The Commodification of Trauma in Hip Hop Theatre
Isaac Ouro-Gnao
I had a recent conversation with an artist in the UK Hip Hop community about trauma in Hip Hop theatre. She mentioned going into the ‘Back To The Lab’ programme - run by Breakin’ Convention - adamant to make a light-hearted piece. She said she was aware there was something about a black box theatre that negatively impacts her way of creating. But she couldn’t quite put her finger on it. The outcome of her time in the programme was a piece that was ‘very dark and traumatic’ instead.

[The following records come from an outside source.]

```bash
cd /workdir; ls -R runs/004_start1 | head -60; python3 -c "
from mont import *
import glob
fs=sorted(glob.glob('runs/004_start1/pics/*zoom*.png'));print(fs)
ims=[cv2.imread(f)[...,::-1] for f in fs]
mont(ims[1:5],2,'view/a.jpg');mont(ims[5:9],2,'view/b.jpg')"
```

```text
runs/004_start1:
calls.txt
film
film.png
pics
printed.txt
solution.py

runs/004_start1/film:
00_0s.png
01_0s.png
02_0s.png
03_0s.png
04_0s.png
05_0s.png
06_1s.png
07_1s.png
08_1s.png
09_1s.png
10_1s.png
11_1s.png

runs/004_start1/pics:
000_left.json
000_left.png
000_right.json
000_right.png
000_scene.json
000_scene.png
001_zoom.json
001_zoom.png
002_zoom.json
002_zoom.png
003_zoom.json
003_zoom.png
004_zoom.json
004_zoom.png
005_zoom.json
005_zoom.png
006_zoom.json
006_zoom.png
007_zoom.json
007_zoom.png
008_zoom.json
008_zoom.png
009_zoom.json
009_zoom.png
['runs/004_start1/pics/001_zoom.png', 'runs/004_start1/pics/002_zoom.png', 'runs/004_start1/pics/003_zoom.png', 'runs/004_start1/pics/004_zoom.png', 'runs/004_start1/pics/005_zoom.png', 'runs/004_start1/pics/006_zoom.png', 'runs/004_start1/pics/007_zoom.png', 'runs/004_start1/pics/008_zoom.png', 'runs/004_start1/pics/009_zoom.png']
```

This got me thinking. Does her experience speak to a larger pattern? Are we in our community encouraged to place trauma on stage? Is it the only thing that is bought by programmers and the industry? This sparked a reflection on the number of times I’ve walked out of a theatre having experienced a deeply distressing or disturbing work. There has been a lack of care towards the audience and accountability from artists and venues when presenting themes of traumatic lived experiences. This has especially been the case with works I experienced aiming to raise awareness – from mental health and abuse to racism and discrimination – by placing harrowing stories on stage with a statistic attached as an afterthought. Wanting to impact the audience should not come at their detriment. Retrospectively, I also realised I was complicit in buying into this approach with my own work.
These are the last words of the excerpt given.